You may feel that you are lazy because you are not fulfilling your obligations. Consider that you have just put down other people’s luggage and are now only just coming to look at your own. Of course your home and your lifestyle are not as you would like them to be, you haven’t been there to shape them. Do not feel guilty about this, simply begin to plan and dream again.
Just like packing for a trip, pack what you think you need and then get rid of half and then half again. Remember you are trying to travel light. Just because you held onto ten bags that belonged to other people does not mean that you can carry ten of your own. Remember carrying that much is what broke you in the first place?
You have two hands so carry two bags and if you can get away with carrying one so you have a free hand for yourself then even better! Just make sure that this sneaky free hand does not feel the need to help anyone else out. It can be helpful to remind yourself that to take what is not yours is actually called STEALING!! Yes, even if someone is forcing their bags onto you, you need to remind yourself that taking what is not yours is wrong. DO NOT DO IT ANYMORE!
You will not go to jail because of what you have stolen in the past and you will not go to hell because lets face it, you are already there!! But hopefully being aware of it in this way will deter you from committing this serious offence again!! (wink).

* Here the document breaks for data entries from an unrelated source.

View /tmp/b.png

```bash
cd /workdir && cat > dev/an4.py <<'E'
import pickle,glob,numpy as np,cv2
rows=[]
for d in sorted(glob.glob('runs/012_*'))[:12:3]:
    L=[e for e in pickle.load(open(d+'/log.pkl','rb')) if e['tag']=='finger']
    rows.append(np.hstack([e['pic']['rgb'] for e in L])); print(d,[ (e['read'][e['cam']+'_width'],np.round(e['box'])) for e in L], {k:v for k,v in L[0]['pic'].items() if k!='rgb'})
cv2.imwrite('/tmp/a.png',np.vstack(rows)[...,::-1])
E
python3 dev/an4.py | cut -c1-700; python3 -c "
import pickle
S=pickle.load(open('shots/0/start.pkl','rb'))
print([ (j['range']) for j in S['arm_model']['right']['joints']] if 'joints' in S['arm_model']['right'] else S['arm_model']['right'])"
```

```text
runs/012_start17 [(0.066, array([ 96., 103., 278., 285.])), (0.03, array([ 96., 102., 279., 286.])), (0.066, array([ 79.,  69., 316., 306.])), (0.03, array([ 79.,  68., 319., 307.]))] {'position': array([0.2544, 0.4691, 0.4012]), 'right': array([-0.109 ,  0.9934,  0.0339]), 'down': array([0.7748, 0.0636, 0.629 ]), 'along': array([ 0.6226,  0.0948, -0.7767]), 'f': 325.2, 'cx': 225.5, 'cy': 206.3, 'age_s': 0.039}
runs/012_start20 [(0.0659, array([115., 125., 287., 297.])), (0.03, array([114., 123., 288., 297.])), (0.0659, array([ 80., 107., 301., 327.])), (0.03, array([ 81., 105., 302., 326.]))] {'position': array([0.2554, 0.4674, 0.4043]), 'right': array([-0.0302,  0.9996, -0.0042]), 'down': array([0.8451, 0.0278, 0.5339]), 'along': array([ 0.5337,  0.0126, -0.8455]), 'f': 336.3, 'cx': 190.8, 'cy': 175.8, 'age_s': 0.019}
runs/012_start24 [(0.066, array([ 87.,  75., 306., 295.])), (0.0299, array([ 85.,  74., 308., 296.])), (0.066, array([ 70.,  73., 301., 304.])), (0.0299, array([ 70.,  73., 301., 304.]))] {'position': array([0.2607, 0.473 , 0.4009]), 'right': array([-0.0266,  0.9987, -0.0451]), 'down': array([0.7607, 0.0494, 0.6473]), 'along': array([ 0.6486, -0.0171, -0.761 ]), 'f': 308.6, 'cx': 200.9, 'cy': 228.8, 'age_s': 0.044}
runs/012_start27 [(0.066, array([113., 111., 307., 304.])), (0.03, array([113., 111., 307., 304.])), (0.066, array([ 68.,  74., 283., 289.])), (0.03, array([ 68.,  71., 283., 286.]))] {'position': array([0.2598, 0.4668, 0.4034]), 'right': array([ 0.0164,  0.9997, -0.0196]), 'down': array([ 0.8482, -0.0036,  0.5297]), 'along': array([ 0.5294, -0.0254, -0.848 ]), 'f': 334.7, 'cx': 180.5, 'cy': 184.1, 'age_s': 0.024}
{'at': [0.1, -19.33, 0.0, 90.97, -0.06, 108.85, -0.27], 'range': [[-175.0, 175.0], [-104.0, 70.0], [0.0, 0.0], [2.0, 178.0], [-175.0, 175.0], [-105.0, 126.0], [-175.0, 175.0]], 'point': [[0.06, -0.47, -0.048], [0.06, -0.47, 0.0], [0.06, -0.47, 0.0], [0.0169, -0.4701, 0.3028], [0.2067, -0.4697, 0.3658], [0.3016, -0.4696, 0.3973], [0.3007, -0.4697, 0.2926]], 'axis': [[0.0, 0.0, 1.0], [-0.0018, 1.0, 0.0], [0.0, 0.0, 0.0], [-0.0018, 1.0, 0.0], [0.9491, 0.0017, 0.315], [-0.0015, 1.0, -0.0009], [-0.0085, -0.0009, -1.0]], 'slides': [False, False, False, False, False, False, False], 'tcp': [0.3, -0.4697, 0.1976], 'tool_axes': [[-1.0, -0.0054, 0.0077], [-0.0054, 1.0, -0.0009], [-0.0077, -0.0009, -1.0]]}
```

You have also been regularly abusing and neglecting yourself in trying desperately not to abuse or neglect others. Both situations are not pleasant or appropriate. But really, would you ever actually harm someone else? Do you have to try so hard not too??
Abusing yourself though, this is something that you pride yourself on. You see it as a badge of honour not just to put others first but to put yourself LAST. You do not belong at the end of any list so stop it!
It is also abusive to trick yourself into feeling that abuse is a treat or a privilege (can anyone say large pack of chips, block of chocolate and full sugar fizzy drink!!). Sometimes the treats are just another way to sabotage your progress.
Neglect is just as detrimental to your health, particularly as it is easier to neglect yourself without noticing. Abuse causes pain because you are doing something to yourself that causes physical or emotional pain either now or in the future. Neglect is not listening to what you need.
Create a list of what you need or feel you need. How many of the items are about basic survival or opportunities to escape?
Stop stealing others responsibilities
Stop abusing yourself
Stop neglecting yourself
Stop slandering yourself. You are not lazy so stop telling lies.
Be generous to yourself first.
Manage yourself and then give. If you don’t have enough left over then you obviously need it yourself.
Stop trying to be charitable when you have become the charity!!
Stop lying to yourself. Stop telling yourself that you are not good enough.